The Supreme Court decision in King v. Burwell, the case challenging the Obama administration’s decision to award tax credits for health insurance sold through federally established exchanges, could turn on the question of whether a ruling that ends the tax credits on federal exchanges might cause something known as a “death spiral” in health insurance markets.
The good news is the answer is probably no, but the bad news is that’s only because the death spiral has probably already started.
A death spiral generally occurs when insurers are forced to raise premiums sharply to pay promised benefits. Higher premiums cause many of the healthiest policyholders, who already pay far more in premiums than they receive in benefits, to drop coverage.
When healthy policyholders drop coverage, it leaves the insurer with little choice but to raise premiums again because they now have a risk pool that is less healthy than before. But another premium increase means many of the healthy people who remained now drop their policies, too, and this continues until the only people willing to pay the now-very-high premiums are those with serious medical conditions.

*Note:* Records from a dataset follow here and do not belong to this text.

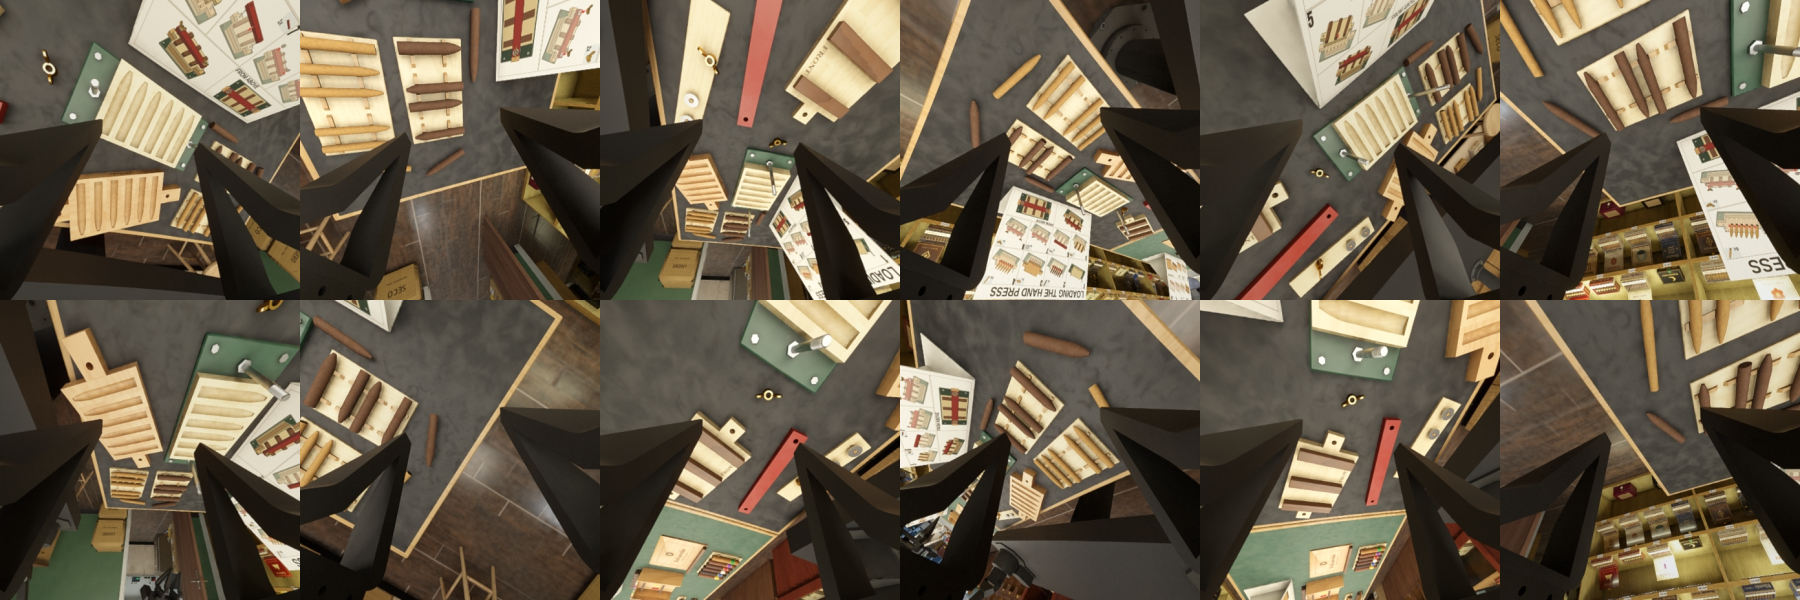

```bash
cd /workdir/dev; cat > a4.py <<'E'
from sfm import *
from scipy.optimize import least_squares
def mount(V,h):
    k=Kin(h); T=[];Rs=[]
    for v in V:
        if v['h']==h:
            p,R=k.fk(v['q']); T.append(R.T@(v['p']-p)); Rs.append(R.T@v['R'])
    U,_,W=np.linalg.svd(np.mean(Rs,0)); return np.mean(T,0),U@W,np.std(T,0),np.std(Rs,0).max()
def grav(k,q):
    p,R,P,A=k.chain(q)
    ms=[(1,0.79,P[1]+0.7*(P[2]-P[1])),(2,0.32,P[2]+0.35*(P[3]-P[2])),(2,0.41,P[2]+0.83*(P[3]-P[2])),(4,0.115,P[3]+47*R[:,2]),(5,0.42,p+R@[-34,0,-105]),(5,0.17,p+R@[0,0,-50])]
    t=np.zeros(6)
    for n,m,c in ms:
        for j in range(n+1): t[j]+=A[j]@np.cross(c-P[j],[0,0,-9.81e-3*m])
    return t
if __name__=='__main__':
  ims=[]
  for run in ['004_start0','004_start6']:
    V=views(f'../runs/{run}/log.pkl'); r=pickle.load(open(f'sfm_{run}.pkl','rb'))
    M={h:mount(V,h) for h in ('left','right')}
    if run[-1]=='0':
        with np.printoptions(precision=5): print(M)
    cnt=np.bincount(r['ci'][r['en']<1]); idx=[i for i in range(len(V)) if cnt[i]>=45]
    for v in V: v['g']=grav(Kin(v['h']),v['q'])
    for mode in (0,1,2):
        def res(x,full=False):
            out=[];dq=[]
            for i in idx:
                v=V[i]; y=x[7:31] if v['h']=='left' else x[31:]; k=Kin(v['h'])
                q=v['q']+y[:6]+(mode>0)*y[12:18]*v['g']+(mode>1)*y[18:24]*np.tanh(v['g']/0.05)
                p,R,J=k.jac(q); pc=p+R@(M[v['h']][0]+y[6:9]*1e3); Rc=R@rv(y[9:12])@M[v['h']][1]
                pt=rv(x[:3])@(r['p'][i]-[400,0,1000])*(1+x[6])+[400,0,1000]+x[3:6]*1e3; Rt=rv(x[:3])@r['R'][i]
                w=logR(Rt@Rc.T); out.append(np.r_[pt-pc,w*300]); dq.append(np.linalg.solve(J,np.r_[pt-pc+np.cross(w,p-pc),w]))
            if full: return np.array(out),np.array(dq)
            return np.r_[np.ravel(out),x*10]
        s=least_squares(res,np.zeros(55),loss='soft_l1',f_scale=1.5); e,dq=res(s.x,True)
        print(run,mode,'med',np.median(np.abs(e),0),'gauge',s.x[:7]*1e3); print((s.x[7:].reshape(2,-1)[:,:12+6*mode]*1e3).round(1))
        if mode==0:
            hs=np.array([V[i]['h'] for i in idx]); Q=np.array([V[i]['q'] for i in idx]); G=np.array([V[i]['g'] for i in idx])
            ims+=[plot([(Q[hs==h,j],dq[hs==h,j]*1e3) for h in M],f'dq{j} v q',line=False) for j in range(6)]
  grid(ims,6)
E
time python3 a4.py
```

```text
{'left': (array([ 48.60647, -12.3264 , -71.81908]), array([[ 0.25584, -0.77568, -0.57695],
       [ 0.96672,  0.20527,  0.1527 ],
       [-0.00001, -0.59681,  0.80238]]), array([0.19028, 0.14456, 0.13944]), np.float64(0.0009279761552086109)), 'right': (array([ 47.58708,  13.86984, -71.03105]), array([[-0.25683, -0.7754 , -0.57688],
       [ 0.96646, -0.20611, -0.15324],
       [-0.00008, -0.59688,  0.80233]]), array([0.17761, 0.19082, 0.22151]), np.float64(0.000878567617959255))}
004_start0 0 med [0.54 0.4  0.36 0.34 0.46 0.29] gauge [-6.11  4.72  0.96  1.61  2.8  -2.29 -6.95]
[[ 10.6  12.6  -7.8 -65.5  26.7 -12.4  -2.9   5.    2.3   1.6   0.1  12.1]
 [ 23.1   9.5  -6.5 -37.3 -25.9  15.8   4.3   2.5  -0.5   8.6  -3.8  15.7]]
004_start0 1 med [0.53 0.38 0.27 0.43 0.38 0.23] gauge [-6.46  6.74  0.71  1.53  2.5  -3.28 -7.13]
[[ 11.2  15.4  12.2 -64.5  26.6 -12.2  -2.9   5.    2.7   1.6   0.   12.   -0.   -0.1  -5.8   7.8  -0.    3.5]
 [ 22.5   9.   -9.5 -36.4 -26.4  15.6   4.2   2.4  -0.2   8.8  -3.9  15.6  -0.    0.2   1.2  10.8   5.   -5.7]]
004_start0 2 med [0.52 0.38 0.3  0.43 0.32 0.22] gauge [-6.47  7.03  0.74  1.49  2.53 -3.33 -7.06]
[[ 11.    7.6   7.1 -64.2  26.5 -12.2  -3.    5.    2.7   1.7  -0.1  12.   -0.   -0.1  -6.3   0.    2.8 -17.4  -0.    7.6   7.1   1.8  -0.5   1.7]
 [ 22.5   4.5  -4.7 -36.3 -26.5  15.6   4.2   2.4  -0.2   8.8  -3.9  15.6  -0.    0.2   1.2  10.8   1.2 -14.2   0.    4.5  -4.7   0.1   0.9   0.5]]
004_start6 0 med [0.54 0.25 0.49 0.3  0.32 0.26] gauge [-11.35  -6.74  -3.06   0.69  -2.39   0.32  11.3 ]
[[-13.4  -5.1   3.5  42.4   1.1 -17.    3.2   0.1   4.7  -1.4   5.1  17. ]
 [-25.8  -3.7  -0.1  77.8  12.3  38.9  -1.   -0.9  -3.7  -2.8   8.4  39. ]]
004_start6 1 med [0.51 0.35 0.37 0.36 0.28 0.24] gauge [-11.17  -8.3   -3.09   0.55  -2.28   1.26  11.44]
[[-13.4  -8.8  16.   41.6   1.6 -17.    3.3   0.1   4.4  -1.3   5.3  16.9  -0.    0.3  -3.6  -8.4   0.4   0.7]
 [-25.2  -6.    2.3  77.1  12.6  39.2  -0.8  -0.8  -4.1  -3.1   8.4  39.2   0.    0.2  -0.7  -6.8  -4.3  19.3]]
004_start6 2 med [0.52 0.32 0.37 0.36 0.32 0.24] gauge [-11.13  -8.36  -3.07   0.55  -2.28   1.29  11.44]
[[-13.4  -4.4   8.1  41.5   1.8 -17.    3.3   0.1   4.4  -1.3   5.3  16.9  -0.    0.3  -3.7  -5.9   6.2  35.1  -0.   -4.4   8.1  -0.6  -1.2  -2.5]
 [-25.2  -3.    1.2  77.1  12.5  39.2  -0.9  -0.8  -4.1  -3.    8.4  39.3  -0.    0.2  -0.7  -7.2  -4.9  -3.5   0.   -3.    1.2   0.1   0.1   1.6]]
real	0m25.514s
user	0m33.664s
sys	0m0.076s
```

The death spiral isn’t just a theory. Eight states learned this the hard way in the 1990s when they enacted two policies known as “community rating” and “guaranteed issue,” requiring health insurers to sell coverage to anyone who wanted it at the same price.
This quickly set off a death spiral because people knew they could wait until they were sick or injured to buy insurance, and premiums rose sky-high as healthy people exited the individual insurance market while the sick remained.
New Jersey enacted both community rating and guaranteed issue in 1992. By 2003, the lowest monthly premium for a family policy in the state was $3,810 and nearly 40 percent of the people in the individual market had dropped their coverage.